From the February 28, 2002 edition of . . . 
The Casa Grande Dispatch
Posted to PoisonedWells.com Saturday, March 9,2002
Images added by PoisonedWells.com
Wood Field lease chronology
 
By AUBIN TYLER Valley Life Editor, Casa Grande Dispatch
February 28, 2002


Click on any image for a larger view.  Some images are scans of faxes, hence the poor quality
Cover letter from OHS to Pinal County indicating OHS had signed the lease, and were making the lease payment..

Affidavit of Publication of Legal Notice declaring Pinal Board of Supervisors promise to sign OHS lease.
Board of Supervisors Jan. 16 Meeting Agenda ( see Consent Items on page 2).  Adobe Acrobat reader required.
Ruiz's letter to OHS announcing he was reneging on the deal.
Letter from Pinal County returning OHS check for publication of Legal Notice declaring Pinal Board of Supervisors would honor the OHS lease.
Letter from Pinal County returning OHS check for lease payment
In his letter of Jan. 18, 2002, county supervisor Lionel Ruiz informed Oracle Historical Society that he was giving the lease to another group, claiming he had received no correspondence from OHS since February of 2000.  Indeed, there were no letters from OHS to Ruiz after that date.  Yet there was plenty of communication between OHS and the county regarding the Wood Field Lease over the next two years.  Former OHS Vice President David Dobler said Ruiz himself had assured him in separate conversations by phone and at the Oracle Oaks Festival in April of 2000 that the property would be transferred to OHS and that Ruiz would talk to Pinal County manager Stan Griffis and the county attorney to "get rolling." 

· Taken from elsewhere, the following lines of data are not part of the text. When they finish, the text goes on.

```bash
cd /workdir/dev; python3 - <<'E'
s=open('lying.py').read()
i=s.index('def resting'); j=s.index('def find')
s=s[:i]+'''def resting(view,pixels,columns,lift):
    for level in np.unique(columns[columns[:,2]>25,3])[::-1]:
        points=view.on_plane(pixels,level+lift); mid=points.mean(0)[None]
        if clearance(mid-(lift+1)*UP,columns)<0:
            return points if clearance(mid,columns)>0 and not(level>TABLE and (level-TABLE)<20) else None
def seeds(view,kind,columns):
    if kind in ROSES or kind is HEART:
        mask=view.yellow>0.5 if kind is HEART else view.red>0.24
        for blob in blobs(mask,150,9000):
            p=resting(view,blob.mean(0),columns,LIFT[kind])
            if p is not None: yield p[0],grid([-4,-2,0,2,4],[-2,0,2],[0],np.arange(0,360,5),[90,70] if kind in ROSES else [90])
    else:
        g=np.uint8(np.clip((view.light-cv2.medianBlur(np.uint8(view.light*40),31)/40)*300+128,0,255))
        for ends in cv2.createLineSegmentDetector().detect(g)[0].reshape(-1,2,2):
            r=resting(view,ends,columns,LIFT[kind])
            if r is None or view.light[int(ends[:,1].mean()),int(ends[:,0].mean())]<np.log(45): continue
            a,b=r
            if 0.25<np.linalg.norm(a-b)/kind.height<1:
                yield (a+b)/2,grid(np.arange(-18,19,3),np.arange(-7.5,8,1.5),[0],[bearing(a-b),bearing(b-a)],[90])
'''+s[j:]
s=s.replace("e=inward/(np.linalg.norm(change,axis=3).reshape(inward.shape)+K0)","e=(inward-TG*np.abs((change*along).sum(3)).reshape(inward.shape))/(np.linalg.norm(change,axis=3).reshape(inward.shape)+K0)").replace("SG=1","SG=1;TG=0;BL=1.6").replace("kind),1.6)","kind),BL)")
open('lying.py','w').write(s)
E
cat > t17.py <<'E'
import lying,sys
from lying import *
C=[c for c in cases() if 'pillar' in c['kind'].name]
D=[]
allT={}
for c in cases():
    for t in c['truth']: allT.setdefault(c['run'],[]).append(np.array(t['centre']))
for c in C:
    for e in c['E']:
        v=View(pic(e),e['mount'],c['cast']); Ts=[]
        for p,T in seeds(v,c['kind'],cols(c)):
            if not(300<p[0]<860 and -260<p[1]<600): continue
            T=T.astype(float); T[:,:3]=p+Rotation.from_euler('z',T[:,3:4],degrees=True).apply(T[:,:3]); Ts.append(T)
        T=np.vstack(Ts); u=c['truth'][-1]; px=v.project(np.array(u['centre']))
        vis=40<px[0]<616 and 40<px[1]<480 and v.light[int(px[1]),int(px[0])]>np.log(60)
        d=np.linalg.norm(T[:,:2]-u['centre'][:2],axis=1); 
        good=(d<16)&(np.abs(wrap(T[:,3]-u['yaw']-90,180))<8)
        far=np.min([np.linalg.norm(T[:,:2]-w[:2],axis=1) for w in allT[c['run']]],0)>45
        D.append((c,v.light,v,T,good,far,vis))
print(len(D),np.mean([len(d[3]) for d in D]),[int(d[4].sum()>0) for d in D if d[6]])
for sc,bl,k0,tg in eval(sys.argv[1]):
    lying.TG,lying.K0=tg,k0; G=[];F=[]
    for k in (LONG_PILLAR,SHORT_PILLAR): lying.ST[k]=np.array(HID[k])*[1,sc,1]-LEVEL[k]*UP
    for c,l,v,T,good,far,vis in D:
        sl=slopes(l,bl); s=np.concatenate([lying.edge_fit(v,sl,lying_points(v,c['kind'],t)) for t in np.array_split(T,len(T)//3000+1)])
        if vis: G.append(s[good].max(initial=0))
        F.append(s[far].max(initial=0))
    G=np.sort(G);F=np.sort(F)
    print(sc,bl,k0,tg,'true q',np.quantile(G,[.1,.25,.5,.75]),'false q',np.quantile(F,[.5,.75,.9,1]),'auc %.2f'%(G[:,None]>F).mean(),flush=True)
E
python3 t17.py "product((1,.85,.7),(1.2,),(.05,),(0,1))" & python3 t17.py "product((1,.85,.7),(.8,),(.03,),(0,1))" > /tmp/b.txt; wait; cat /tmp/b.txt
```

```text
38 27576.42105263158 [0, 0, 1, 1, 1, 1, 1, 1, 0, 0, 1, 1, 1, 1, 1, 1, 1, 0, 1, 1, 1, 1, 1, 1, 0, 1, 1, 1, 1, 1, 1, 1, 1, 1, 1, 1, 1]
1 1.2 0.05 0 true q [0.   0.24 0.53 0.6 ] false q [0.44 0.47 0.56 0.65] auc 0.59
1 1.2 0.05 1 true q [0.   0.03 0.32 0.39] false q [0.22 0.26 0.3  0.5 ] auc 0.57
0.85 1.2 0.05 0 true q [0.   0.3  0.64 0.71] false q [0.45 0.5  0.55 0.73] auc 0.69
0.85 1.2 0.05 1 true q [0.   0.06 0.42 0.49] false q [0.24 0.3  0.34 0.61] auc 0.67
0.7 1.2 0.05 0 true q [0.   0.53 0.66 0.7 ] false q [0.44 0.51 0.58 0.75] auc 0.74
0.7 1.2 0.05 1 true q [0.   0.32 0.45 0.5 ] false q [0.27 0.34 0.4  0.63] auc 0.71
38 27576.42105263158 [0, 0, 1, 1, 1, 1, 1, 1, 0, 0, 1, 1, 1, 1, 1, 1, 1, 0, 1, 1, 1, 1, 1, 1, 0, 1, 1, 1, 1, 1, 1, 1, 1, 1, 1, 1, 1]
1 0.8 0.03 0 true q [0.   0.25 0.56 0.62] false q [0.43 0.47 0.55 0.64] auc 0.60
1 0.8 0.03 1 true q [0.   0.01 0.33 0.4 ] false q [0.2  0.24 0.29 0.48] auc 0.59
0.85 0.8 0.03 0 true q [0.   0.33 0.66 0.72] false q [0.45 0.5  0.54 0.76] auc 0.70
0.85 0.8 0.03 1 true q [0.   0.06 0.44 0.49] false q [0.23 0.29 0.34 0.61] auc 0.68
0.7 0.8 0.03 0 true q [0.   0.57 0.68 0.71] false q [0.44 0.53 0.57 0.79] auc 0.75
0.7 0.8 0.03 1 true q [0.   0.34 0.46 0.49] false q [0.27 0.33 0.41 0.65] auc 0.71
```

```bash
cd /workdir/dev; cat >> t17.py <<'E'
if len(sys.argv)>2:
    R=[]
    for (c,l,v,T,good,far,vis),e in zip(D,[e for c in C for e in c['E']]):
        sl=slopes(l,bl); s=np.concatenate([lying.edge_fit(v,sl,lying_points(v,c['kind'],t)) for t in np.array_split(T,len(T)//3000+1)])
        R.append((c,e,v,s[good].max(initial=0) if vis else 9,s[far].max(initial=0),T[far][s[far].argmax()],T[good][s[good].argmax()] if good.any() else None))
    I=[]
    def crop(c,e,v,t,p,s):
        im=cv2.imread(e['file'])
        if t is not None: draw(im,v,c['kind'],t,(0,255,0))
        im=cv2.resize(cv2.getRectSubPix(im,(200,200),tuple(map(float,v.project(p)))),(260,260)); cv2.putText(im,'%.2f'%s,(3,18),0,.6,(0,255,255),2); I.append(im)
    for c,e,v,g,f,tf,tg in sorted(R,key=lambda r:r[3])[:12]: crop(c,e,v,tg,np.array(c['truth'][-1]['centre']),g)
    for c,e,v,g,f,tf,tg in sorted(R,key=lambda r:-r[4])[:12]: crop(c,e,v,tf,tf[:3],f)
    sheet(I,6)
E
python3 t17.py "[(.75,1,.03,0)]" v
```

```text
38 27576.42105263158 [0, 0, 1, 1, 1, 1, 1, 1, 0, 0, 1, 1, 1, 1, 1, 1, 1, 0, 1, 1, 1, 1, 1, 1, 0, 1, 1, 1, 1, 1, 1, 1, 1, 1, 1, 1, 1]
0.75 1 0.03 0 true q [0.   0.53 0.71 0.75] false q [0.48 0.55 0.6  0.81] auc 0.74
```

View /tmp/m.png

But Dobler heard nothing further and in September of 2000, he wrote to Griffis inquiring about the status of the lease.  A few weeks later, he received a letter from Deputy County Attorney Glenn Johnson stating that the county had assigned Johnson to draft the lease.

OHS representatives met with Johnson in Florence on Oct. 13, 2000.  Johnson requested that three conditions be fulfilled: 1) determination of use; 2) appraisal of the property and 3) liability insurance.

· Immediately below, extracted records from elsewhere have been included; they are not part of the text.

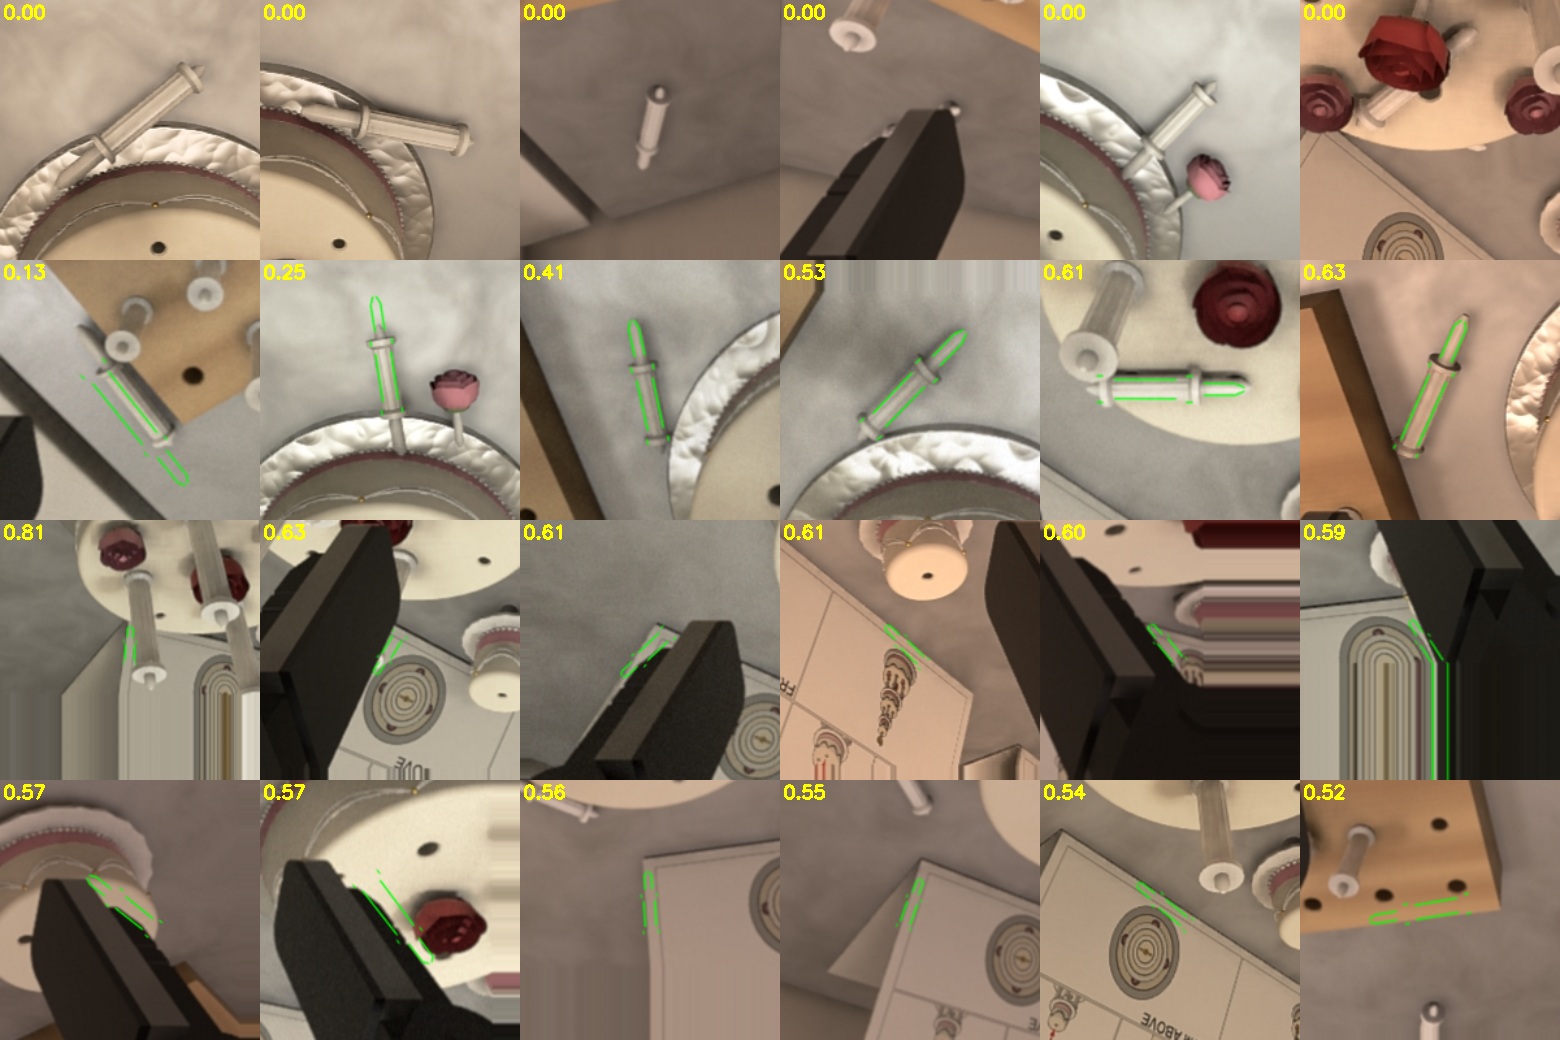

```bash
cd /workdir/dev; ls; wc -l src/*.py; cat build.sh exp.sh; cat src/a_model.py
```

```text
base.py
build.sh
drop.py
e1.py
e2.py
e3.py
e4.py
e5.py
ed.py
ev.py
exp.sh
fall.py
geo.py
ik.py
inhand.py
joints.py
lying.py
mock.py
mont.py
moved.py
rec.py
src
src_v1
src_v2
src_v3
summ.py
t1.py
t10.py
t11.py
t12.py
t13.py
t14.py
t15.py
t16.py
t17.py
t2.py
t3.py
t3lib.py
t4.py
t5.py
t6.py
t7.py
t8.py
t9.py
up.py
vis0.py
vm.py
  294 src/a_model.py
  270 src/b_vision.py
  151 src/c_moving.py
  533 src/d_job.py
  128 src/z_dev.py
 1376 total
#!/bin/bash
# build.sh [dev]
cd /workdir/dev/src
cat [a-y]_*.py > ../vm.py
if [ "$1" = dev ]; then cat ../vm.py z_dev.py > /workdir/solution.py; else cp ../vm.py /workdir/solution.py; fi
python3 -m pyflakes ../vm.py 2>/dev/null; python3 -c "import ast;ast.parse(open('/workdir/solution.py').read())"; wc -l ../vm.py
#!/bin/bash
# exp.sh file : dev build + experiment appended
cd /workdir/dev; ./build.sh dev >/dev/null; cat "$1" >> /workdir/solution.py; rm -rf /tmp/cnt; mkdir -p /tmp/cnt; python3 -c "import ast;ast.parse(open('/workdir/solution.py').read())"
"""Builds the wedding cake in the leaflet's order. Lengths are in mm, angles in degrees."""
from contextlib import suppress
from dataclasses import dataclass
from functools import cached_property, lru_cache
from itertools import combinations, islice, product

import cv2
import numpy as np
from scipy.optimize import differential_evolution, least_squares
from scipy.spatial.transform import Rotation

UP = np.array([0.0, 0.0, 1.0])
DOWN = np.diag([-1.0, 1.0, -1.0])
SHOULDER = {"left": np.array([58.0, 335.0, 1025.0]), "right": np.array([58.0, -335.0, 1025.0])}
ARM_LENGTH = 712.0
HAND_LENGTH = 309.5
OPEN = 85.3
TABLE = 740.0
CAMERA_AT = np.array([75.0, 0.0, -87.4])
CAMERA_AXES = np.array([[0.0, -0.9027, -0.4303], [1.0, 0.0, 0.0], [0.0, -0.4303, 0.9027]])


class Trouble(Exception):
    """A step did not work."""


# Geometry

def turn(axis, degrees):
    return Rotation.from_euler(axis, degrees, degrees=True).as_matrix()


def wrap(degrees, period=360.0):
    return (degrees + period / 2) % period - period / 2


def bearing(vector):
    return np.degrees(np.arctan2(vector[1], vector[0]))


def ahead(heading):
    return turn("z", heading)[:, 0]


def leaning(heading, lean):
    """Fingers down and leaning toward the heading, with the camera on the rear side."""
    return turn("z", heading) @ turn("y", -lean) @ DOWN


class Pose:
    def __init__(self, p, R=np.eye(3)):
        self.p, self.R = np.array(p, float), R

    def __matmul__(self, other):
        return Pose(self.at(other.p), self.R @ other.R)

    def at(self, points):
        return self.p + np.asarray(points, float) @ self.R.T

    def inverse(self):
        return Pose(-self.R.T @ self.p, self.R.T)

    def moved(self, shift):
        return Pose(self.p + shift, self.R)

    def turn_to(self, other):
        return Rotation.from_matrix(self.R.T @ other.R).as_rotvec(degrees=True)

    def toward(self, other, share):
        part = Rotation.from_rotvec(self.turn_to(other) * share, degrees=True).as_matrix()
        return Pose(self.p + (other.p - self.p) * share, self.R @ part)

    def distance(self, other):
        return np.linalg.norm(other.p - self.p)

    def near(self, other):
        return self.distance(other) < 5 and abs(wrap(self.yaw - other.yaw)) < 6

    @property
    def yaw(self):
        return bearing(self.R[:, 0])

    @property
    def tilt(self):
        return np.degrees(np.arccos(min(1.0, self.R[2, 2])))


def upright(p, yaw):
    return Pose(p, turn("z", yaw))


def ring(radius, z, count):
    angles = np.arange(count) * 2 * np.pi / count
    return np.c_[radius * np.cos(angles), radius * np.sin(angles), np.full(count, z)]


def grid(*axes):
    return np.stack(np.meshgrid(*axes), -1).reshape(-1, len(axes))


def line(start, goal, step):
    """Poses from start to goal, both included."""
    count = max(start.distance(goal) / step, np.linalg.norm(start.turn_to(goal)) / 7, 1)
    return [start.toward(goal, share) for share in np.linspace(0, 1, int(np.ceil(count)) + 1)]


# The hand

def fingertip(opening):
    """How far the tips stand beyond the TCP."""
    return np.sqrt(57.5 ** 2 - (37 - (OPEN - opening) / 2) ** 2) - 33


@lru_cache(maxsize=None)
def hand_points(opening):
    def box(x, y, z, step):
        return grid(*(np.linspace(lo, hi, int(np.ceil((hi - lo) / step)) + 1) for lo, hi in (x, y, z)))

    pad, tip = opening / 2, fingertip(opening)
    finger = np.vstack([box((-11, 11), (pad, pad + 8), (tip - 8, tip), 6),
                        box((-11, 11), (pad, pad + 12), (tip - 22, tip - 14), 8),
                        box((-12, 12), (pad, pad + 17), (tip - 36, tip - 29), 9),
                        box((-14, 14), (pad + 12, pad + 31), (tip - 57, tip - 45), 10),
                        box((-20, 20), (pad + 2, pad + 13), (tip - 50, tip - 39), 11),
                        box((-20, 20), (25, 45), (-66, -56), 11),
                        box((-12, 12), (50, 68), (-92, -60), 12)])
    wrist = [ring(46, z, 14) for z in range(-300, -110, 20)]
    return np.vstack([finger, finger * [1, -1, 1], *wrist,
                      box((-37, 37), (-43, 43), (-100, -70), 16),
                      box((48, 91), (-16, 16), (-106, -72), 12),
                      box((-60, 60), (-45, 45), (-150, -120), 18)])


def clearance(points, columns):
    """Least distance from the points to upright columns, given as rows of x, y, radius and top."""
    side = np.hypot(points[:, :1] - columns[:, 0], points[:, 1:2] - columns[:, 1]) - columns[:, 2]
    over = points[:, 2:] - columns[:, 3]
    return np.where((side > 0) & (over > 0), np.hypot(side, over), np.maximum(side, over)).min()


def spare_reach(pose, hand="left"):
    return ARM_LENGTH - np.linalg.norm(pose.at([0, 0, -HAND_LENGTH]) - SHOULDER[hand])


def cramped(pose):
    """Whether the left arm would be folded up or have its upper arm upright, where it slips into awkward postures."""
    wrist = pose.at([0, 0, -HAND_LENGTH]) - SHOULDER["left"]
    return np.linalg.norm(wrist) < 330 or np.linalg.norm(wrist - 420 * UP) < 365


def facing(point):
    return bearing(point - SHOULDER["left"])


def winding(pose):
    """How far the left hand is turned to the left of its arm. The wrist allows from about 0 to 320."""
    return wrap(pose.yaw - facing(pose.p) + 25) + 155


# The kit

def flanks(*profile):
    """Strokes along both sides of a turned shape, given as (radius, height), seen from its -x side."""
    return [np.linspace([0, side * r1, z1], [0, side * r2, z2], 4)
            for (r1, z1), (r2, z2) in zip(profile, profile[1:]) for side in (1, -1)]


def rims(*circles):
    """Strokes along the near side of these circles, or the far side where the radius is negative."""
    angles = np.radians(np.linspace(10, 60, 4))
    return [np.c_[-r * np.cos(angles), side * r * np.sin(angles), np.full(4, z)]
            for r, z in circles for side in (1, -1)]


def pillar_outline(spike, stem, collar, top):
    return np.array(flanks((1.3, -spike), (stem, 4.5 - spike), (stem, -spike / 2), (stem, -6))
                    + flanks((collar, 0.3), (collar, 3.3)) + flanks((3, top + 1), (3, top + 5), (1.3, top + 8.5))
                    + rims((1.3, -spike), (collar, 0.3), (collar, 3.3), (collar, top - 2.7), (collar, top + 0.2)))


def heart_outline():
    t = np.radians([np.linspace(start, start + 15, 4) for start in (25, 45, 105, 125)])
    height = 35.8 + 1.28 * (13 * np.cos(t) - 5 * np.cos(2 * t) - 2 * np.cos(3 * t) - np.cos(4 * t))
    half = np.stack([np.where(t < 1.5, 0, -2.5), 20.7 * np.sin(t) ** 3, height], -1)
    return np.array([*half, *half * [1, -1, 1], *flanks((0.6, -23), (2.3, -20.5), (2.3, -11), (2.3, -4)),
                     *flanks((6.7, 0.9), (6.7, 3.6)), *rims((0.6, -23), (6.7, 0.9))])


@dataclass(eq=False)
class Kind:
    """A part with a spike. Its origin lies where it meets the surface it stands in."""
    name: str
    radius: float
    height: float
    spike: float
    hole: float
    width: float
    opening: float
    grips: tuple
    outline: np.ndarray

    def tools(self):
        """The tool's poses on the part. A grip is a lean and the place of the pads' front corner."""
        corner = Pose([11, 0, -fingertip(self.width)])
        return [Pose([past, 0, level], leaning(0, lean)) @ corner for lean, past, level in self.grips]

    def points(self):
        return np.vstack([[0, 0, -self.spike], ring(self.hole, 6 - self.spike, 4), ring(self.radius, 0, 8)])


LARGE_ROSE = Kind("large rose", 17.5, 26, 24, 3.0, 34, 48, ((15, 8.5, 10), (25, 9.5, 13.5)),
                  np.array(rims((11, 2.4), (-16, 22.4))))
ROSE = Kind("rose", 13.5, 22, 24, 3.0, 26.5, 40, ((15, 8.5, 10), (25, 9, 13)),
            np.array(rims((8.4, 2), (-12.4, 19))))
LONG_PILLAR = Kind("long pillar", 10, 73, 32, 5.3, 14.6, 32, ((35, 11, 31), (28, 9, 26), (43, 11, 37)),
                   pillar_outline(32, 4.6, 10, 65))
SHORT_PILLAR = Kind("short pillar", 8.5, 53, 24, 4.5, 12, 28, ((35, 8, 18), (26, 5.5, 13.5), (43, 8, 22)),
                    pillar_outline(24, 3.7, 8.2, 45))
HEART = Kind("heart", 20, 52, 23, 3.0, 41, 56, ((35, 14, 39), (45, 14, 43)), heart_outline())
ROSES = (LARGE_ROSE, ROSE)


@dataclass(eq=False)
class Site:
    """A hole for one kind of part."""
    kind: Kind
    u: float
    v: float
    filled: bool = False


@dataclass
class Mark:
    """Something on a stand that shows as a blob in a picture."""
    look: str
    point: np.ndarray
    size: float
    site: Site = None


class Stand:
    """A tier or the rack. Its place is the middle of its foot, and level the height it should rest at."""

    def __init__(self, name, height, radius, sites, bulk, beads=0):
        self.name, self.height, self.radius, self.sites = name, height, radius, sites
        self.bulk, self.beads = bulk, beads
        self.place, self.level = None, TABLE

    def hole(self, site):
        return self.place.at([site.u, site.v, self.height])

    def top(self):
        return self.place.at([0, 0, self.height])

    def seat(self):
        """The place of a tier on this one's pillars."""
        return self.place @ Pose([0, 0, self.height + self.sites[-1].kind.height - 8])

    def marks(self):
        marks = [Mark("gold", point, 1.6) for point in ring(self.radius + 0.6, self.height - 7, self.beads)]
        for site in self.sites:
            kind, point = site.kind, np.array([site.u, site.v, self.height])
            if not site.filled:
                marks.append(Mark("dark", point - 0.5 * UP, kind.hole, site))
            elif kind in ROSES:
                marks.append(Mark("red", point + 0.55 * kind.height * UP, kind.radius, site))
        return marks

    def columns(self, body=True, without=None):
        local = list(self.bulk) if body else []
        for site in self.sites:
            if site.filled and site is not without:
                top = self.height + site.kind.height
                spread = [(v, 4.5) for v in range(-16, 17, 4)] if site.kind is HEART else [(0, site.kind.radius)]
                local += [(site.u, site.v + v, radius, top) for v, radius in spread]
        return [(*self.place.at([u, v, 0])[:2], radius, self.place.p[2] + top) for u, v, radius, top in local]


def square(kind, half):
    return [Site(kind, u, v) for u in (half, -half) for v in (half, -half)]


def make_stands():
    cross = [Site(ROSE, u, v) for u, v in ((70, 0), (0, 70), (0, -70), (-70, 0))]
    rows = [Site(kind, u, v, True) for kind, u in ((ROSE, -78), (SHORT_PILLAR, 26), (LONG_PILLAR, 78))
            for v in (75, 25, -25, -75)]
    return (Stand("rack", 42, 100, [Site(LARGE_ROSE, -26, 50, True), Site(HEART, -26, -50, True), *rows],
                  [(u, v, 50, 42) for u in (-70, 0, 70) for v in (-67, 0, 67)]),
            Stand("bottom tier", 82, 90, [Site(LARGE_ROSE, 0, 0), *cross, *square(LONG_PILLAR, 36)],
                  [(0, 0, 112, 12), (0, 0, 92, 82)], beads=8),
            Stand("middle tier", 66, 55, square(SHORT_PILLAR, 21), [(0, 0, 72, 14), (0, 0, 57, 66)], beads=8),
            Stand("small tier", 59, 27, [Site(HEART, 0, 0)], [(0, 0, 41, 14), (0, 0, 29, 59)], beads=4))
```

These requests were carried out between October of 2000 and April of 2001.  In April, OHS reviewed Johnson's draft lease.  Between April and September, Dobler continued negotiations with Johnson on specific lease conditions requiring remedy.

"We needed to fine-tune the language of the lease, because the county was asking that the property be returned in better condition that it was received, but nobody actually knew the condition of the property," explained Schiek.

Woodruff had long had environmental concerns about the property since its bus yard days.  "When the school took the gasoline tanks out, it tested the soil around the tanks, but nobody tested the grease pit where they poured the used oil from the buses.  Sometimes they poured it around the fence line too, to keep down the seeds," she said.  "My well is contaminated.  The oil breaks down but not the hydrocarbons or the heavy metals."

There were also matters of property maintenance and safety to be worked out.  "We had asked the county to secure a small building on the property, the grease pit and the fence, which was in a bad state of disrepair," said Dobler.

According to Dobler, Johnson agreed that the language of the lease needed further work and that his office would make the needed adjustments.  Betty Harmon, who took over negotiations when Dobler stepped down from the OHS board at the end of his term, received the revised lease from Johnson in November.

The OHS board approved the lease at its regular meeting in December.  It sent the signed lease and $25 lease fee to Johnson on December 18, 2001.  Concurrently, Pinal County published its Legal Notice of Intent to Enter into Lease with OHS for four consecutive weeks in the Casa Grande Dispatch.

The lease agreement was to be approved at the supervisors' Jan. 16, 2002 meeting, but the item was suddenly removed from the agenda.

Two days later OHS received a letter from Ruiz stating: "We assumed your organization was no longer interested in acquiring the property," which left him "no choice but to continue the process with (another) organization."

At the end of January, the county sent OHS a bill for $84.29 for the four weeks of advertising in the Dispatch.  Two days later, a phone message from the county requested OHS to disregard that bill.